United Nations: Permanent members of the UN Security Council and mostly Asian nations held their first ministerial meeting today aimed at pushing for reforms in military-ruled Myanmar.
UN chief Ban Ki-moon chaired the informal talks on the sidelines of the UN General Assembly amid little signs the military junta will embrace political reforms, one year after a bloody crackdown on pro-democracy protests. But officials said the first ministerial meeting of Ban s so-called "group of friends on Myanmar" would raise the profile of the longstanding international demand for the junta to hold a dialogue with the democratic opposition and polish up its human rights record.
"It s an initiative that friends would like to see -- some positive movement, reconciliation forward," said Surin Pitsuwan, secretary general of the Association of Southeast Asian Nations (ASEAN), among those who attended the talks.
Envoys of the "friends on Myanmar" at the UN headquarters in New York had met several times since the group s inauguration in December last year.

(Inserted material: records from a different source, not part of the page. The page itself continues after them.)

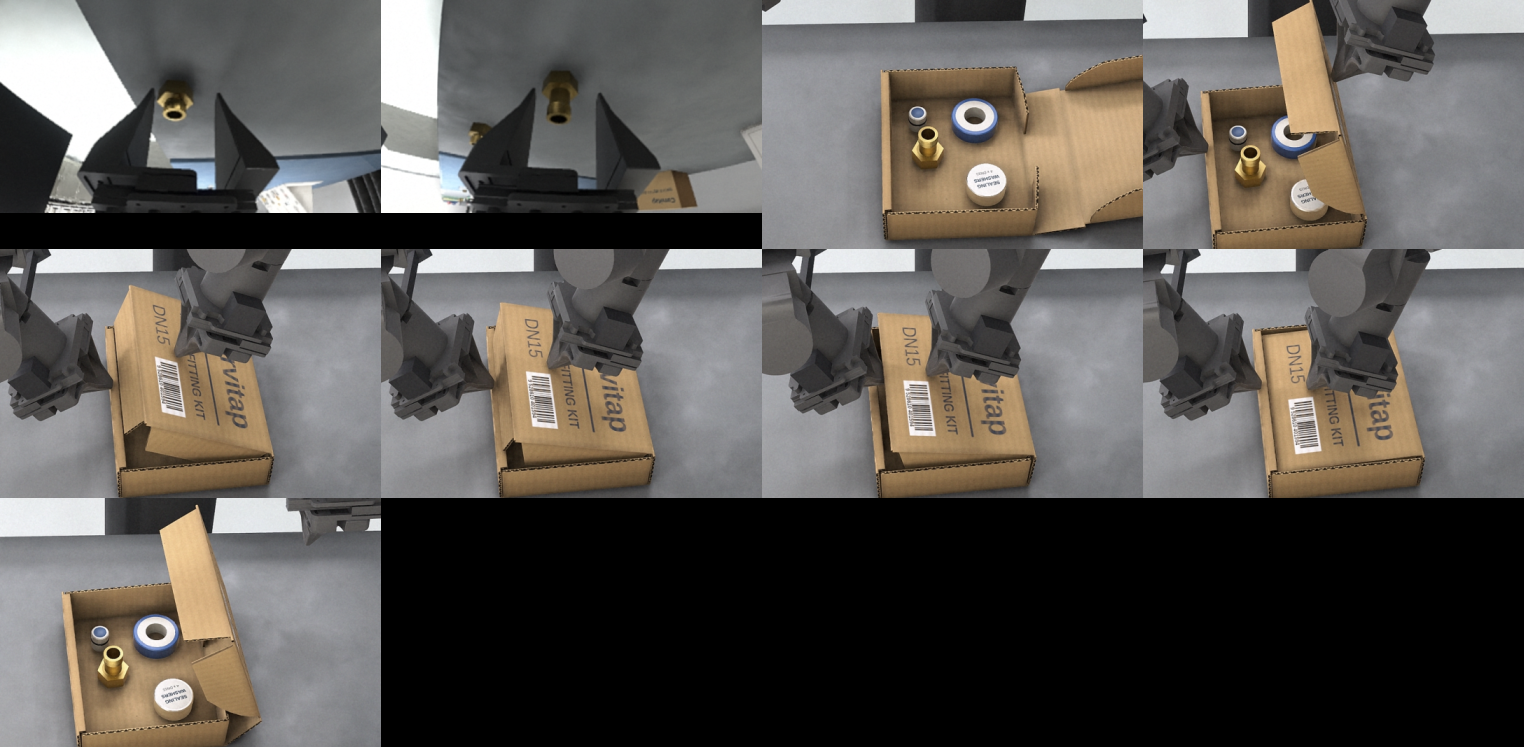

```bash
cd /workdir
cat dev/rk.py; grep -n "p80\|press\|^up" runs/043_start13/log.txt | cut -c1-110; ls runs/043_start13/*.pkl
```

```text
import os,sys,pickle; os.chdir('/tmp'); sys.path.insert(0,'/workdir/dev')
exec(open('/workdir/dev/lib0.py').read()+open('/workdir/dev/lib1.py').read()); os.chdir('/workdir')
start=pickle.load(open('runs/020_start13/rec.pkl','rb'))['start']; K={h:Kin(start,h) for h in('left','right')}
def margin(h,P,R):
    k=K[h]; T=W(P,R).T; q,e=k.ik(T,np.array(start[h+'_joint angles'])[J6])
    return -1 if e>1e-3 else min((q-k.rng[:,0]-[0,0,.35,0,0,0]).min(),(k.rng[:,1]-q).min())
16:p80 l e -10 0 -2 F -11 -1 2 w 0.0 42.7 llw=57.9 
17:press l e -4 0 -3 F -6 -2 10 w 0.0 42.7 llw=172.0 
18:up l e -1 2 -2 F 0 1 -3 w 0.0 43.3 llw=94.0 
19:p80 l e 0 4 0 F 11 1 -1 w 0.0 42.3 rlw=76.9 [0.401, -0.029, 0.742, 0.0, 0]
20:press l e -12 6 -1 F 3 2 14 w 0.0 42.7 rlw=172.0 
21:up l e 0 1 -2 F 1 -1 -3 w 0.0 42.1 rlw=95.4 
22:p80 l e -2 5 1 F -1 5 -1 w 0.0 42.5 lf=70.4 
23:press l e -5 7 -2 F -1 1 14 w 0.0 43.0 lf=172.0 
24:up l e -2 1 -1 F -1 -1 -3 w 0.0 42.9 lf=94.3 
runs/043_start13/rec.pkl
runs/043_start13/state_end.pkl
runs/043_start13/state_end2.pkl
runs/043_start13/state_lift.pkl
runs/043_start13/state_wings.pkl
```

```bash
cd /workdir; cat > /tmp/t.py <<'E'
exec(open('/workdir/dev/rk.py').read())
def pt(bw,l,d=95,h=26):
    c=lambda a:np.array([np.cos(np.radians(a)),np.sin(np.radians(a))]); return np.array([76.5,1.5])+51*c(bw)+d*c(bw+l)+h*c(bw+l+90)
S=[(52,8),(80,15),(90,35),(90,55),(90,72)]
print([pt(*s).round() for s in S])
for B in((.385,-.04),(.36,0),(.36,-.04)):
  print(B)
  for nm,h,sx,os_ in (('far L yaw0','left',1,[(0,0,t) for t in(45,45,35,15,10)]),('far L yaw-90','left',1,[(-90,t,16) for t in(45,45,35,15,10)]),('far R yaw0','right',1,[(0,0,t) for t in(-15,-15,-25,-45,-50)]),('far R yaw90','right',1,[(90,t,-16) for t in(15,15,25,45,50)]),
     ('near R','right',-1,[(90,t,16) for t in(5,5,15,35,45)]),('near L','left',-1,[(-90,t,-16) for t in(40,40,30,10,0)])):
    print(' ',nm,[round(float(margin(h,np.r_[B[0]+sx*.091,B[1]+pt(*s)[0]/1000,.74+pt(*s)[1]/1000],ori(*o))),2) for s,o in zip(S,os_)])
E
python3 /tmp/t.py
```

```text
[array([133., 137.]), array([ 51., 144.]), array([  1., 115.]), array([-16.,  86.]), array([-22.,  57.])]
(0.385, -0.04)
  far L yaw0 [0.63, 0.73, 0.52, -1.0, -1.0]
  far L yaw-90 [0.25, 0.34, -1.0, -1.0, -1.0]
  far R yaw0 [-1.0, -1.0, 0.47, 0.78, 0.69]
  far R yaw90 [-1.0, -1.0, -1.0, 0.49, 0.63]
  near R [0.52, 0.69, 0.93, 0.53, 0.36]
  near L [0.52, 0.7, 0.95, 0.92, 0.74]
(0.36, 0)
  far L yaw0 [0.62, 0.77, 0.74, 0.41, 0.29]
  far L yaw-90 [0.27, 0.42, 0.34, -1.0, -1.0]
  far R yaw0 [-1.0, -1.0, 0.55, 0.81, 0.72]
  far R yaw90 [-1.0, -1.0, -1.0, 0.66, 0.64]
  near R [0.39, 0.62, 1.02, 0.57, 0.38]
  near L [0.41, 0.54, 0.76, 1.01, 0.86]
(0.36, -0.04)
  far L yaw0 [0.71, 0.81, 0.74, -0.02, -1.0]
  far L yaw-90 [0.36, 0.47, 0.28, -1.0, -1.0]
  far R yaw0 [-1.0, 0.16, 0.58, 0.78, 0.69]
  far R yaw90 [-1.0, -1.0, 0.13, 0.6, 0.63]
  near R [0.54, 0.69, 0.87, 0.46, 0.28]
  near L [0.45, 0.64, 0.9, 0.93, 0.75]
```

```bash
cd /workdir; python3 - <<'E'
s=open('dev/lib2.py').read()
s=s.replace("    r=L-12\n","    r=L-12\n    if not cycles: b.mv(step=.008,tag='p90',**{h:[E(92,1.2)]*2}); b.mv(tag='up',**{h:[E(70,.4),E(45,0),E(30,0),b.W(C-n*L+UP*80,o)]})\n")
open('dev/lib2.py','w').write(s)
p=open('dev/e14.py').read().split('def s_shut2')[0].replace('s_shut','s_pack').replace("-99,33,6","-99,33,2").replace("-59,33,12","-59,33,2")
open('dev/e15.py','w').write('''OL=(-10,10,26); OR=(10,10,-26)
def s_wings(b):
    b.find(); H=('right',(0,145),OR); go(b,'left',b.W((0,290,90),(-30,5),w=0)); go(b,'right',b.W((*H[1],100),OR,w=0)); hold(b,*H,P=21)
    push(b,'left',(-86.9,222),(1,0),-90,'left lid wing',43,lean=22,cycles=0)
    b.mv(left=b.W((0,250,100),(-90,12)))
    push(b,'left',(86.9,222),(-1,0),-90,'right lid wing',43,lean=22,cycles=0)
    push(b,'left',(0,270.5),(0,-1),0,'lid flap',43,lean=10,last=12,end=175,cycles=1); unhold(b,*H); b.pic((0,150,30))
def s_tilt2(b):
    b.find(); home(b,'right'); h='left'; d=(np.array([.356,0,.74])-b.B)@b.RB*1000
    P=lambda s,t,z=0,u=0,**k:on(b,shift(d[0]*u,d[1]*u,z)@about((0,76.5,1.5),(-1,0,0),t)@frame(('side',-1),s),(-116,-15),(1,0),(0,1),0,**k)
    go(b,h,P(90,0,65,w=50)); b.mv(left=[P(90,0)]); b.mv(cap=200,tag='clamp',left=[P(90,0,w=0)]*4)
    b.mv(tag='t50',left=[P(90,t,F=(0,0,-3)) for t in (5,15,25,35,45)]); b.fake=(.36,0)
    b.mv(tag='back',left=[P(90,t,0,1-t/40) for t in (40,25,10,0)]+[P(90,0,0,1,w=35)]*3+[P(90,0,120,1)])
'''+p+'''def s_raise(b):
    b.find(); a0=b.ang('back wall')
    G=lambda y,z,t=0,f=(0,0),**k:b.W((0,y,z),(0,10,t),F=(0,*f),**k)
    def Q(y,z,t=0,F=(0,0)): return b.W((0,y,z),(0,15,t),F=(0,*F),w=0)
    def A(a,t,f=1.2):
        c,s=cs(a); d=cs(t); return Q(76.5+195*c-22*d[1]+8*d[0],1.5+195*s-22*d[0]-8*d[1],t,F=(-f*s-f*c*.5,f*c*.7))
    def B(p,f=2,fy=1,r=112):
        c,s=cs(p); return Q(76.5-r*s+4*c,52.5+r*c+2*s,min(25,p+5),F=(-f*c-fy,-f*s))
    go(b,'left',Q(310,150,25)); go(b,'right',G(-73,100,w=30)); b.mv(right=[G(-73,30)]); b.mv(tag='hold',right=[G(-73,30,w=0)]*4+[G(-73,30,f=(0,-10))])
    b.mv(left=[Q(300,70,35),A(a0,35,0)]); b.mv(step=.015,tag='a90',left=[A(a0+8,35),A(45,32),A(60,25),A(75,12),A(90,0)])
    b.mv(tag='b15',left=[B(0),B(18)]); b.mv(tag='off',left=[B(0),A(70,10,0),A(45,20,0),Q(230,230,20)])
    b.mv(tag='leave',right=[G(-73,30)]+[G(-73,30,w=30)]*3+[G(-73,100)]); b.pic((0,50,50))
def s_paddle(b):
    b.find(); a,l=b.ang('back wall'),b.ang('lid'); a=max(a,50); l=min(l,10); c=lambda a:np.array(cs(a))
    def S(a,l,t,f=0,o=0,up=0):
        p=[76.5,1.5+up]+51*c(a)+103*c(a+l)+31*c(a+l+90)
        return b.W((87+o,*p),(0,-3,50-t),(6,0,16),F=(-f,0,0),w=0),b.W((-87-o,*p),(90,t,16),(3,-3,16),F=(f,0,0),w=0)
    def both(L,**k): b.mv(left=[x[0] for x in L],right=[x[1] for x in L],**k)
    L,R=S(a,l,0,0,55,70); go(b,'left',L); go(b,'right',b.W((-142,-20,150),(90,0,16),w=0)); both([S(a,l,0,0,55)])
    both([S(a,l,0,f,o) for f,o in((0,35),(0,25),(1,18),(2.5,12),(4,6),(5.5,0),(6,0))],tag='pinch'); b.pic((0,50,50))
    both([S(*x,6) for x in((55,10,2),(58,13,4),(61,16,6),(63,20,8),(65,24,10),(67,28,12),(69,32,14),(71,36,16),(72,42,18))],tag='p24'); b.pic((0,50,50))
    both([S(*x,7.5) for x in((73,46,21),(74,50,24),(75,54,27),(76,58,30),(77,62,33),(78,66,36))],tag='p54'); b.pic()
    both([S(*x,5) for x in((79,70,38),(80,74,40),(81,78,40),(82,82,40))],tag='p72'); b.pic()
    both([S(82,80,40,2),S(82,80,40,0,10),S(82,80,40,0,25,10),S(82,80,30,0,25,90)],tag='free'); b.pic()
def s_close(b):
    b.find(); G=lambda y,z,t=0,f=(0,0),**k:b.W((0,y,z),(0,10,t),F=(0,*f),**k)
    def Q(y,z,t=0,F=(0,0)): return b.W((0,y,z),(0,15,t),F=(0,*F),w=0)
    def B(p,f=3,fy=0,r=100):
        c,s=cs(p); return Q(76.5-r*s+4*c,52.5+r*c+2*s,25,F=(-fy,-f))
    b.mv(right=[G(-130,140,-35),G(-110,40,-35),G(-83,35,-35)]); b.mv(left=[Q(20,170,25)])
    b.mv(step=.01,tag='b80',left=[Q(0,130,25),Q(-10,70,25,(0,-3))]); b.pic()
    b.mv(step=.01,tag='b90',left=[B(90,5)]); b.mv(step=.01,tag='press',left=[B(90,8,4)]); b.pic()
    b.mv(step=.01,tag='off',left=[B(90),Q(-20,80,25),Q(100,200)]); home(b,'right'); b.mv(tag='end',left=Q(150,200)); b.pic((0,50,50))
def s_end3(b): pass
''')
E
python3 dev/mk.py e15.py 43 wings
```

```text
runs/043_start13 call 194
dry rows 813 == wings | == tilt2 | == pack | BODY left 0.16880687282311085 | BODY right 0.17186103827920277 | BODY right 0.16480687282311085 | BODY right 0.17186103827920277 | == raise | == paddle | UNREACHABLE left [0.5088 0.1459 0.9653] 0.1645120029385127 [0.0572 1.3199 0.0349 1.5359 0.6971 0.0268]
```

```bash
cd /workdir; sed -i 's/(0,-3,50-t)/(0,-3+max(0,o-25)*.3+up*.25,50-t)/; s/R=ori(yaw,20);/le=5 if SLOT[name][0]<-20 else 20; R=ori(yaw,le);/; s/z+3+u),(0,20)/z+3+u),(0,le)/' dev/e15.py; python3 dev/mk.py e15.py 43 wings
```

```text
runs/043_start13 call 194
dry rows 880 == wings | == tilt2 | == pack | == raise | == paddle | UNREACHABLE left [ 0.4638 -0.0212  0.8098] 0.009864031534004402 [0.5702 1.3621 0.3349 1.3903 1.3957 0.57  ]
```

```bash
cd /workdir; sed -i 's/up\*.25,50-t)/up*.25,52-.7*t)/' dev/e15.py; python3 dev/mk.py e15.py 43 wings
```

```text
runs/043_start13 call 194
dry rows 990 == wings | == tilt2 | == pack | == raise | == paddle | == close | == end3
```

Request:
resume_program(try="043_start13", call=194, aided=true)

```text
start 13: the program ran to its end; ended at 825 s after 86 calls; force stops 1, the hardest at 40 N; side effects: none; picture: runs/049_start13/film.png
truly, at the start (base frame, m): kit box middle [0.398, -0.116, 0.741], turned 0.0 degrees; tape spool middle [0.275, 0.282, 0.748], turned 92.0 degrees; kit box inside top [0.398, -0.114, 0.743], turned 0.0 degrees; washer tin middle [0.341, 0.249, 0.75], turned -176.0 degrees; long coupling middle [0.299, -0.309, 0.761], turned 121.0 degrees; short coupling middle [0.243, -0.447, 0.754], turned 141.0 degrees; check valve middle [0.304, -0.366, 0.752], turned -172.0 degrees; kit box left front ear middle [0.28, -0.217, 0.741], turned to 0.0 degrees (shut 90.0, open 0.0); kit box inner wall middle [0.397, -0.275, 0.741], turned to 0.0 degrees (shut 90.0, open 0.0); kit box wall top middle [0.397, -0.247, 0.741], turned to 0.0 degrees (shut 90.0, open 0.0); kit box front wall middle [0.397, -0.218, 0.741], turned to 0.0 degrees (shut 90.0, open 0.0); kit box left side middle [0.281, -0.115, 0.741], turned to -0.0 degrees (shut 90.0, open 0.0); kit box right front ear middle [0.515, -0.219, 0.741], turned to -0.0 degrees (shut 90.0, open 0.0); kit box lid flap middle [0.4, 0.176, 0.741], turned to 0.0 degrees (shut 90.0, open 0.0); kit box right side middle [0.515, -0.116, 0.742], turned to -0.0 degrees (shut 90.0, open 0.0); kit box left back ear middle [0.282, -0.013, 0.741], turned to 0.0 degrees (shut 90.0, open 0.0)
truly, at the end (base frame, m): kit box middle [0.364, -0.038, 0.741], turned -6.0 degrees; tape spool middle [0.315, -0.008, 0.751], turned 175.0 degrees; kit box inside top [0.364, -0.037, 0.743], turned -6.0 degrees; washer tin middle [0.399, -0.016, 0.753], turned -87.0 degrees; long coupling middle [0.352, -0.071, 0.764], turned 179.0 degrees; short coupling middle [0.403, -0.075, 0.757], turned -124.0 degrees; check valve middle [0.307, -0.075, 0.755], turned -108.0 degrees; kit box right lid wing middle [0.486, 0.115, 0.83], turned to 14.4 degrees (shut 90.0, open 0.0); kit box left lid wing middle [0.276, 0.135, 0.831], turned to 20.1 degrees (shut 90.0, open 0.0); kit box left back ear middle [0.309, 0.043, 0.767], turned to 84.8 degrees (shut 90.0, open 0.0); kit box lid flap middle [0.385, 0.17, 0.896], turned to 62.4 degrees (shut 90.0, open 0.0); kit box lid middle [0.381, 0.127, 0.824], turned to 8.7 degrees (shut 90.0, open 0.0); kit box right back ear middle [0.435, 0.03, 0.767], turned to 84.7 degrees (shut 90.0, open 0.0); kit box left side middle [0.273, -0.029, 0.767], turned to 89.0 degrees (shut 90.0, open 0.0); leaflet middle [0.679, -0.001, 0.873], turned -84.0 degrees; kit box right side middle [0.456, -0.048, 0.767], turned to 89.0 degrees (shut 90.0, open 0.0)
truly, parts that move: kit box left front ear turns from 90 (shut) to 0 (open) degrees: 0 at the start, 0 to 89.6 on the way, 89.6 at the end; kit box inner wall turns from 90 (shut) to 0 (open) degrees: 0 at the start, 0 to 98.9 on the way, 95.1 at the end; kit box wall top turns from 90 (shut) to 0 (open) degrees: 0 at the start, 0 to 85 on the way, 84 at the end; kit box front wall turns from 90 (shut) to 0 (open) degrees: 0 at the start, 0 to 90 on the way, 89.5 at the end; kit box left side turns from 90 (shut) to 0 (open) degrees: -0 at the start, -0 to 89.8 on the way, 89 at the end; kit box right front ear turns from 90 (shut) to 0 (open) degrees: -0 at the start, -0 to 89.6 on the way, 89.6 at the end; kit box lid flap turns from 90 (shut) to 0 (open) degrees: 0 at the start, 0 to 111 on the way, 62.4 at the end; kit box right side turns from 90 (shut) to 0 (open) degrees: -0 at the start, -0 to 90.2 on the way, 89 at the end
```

Aside from ASEAN, which is an observer at the talks, others in the group are permanent Security Council members United States, Britain, France, Russia and China as well as Australia, European Union, India, Norway, Japan and South Korea.
ASEAN member states Indonesia, Singapore, Thailand and Vietnam attended as individual nations. "The fact that these countries are attending at the ministerial level and have agreed to this meeting shows that they are putting the Myanmar issue as a high concern," Ban's spokeswoman Choi Soung said.